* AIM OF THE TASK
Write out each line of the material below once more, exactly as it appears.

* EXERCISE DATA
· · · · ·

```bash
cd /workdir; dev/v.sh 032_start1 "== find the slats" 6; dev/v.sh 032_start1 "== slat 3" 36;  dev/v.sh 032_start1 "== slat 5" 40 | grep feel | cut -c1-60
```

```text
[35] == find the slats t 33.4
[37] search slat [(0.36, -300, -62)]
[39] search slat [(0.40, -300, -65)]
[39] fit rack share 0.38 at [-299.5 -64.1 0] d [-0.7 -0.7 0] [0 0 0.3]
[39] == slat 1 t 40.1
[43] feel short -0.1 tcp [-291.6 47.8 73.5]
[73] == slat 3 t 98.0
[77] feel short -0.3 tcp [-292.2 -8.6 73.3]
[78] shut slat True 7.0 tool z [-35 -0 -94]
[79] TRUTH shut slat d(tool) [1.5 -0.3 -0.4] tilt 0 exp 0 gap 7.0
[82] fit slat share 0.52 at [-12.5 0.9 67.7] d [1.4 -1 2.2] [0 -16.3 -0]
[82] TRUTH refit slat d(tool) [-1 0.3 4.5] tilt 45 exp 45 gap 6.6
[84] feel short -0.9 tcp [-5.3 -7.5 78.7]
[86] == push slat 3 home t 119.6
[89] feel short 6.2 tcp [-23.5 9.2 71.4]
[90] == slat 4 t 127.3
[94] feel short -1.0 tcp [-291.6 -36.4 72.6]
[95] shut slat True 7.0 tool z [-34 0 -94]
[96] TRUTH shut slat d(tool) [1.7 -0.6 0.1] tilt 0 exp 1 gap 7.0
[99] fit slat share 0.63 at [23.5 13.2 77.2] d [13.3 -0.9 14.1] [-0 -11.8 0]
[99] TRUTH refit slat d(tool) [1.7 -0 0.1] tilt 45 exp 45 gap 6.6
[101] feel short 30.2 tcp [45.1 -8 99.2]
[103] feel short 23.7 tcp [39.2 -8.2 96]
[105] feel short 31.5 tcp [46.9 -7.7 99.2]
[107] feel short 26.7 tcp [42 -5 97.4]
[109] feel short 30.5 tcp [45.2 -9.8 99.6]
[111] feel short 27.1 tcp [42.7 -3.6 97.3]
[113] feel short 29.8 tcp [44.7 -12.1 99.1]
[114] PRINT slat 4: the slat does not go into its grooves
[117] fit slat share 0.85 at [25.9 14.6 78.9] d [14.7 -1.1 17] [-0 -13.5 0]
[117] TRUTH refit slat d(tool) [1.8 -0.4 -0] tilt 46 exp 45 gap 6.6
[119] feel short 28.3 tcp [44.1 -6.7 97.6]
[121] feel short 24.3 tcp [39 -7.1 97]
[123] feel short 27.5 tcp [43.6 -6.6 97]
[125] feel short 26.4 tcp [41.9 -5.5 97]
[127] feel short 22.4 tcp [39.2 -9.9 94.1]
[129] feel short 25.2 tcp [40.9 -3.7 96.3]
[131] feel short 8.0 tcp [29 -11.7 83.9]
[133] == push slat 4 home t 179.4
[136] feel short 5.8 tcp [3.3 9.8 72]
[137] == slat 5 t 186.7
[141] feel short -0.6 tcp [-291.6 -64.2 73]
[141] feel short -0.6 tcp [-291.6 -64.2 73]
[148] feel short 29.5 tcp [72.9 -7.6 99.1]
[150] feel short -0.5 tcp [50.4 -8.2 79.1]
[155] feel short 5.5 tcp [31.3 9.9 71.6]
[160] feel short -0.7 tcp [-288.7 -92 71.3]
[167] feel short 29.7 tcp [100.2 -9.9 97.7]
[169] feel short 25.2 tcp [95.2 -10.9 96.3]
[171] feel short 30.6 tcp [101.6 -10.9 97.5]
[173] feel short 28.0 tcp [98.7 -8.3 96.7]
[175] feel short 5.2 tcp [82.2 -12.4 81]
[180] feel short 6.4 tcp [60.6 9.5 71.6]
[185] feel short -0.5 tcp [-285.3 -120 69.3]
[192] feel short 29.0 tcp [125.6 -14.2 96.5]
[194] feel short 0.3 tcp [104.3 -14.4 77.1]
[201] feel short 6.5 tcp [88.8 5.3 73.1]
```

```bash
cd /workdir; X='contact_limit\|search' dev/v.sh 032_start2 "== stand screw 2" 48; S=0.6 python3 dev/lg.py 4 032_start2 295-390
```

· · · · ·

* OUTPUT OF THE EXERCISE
```bash
cd /workdir; dev/v.sh 032_start1 "== find the slats" 6; dev/v.sh 032_start1 "== slat 3" 36;  dev/v.sh 032_start1 "== slat 5" 40 | grep feel | cut -c1-60
```

```text
[35] == find the slats t 33.4
[37] search slat [(0.36, -300, -62)]
[39] search slat [(0.40, -300, -65)]
[39] fit rack share 0.38 at [-299.5 -64.1 0] d [-0.7 -0.7 0] [0 0 0.3]
[39] == slat 1 t 40.1
[43] feel short -0.1 tcp [-291.6 47.8 73.5]
[73] == slat 3 t 98.0
[77] feel short -0.3 tcp [-292.2 -8.6 73.3]
[78] shut slat True 7.0 tool z [-35 -0 -94]
[79] TRUTH shut slat d(tool) [1.5 -0.3 -0.4] tilt 0 exp 0 gap 7.0
[82] fit slat share 0.52 at [-12.5 0.9 67.7] d [1.4 -1 2.2] [0 -16.3 -0]
[82] TRUTH refit slat d(tool) [-1 0.3 4.5] tilt 45 exp 45 gap 6.6
[84] feel short -0.9 tcp [-5.3 -7.5 78.7]
[86] == push slat 3 home t 119.6
[89] feel short 6.2 tcp [-23.5 9.2 71.4]
[90] == slat 4 t 127.3
[94] feel short -1.0 tcp [-291.6 -36.4 72.6]
[95] shut slat True 7.0 tool z [-34 0 -94]
[96] TRUTH shut slat d(tool) [1.7 -0.6 0.1] tilt 0 exp 1 gap 7.0
[99] fit slat share 0.63 at [23.5 13.2 77.2] d [13.3 -0.9 14.1] [-0 -11.8 0]
[99] TRUTH refit slat d(tool) [1.7 -0 0.1] tilt 45 exp 45 gap 6.6
[101] feel short 30.2 tcp [45.1 -8 99.2]
[103] feel short 23.7 tcp [39.2 -8.2 96]
[105] feel short 31.5 tcp [46.9 -7.7 99.2]
[107] feel short 26.7 tcp [42 -5 97.4]
[109] feel short 30.5 tcp [45.2 -9.8 99.6]
[111] feel short 27.1 tcp [42.7 -3.6 97.3]
[113] feel short 29.8 tcp [44.7 -12.1 99.1]
[114] PRINT slat 4: the slat does not go into its grooves
[117] fit slat share 0.85 at [25.9 14.6 78.9] d [14.7 -1.1 17] [-0 -13.5 0]
[117] TRUTH refit slat d(tool) [1.8 -0.4 -0] tilt 46 exp 45 gap 6.6
[119] feel short 28.3 tcp [44.1 -6.7 97.6]
[121] feel short 24.3 tcp [39 -7.1 97]
[123] feel short 27.5 tcp [43.6 -6.6 97]
[125] feel short 26.4 tcp [41.9 -5.5 97]
[127] feel short 22.4 tcp [39.2 -9.9 94.1]
[129] feel short 25.2 tcp [40.9 -3.7 96.3]
[131] feel short 8.0 tcp [29 -11.7 83.9]
[133] == push slat 4 home t 179.4
[136] feel short 5.8 tcp [3.3 9.8 72]
[137] == slat 5 t 186.7
[141] feel short -0.6 tcp [-291.6 -64.2 73]
[141] feel short -0.6 tcp [-291.6 -64.2 73]
[148] feel short 29.5 tcp [72.9 -7.6 99.1]
[150] feel short -0.5 tcp [50.4 -8.2 79.1]
[155] feel short 5.5 tcp [31.3 9.9 71.6]
[160] feel short -0.7 tcp [-288.7 -92 71.3]
[167] feel short 29.7 tcp [100.2 -9.9 97.7]
[169] feel short 25.2 tcp [95.2 -10.9 96.3]
[171] feel short 30.6 tcp [101.6 -10.9 97.5]
[173] feel short 28.0 tcp [98.7 -8.3 96.7]
[175] feel short 5.2 tcp [82.2 -12.4 81]
[180] feel short 6.4 tcp [60.6 9.5 71.6]
[185] feel short -0.5 tcp [-285.3 -120 69.3]
[192] feel short 29.0 tcp [125.6 -14.2 96.5]
[194] feel short 0.3 tcp [104.3 -14.4 77.1]
[201] feel short 6.5 tcp [88.8 5.3 73.1]
```

```bash
cd /workdir; X='contact_limit\|search' dev/v.sh 032_start2 "== stand screw 2" 48; S=0.6 python3 dev/lg.py 4 032_start2 295-390
```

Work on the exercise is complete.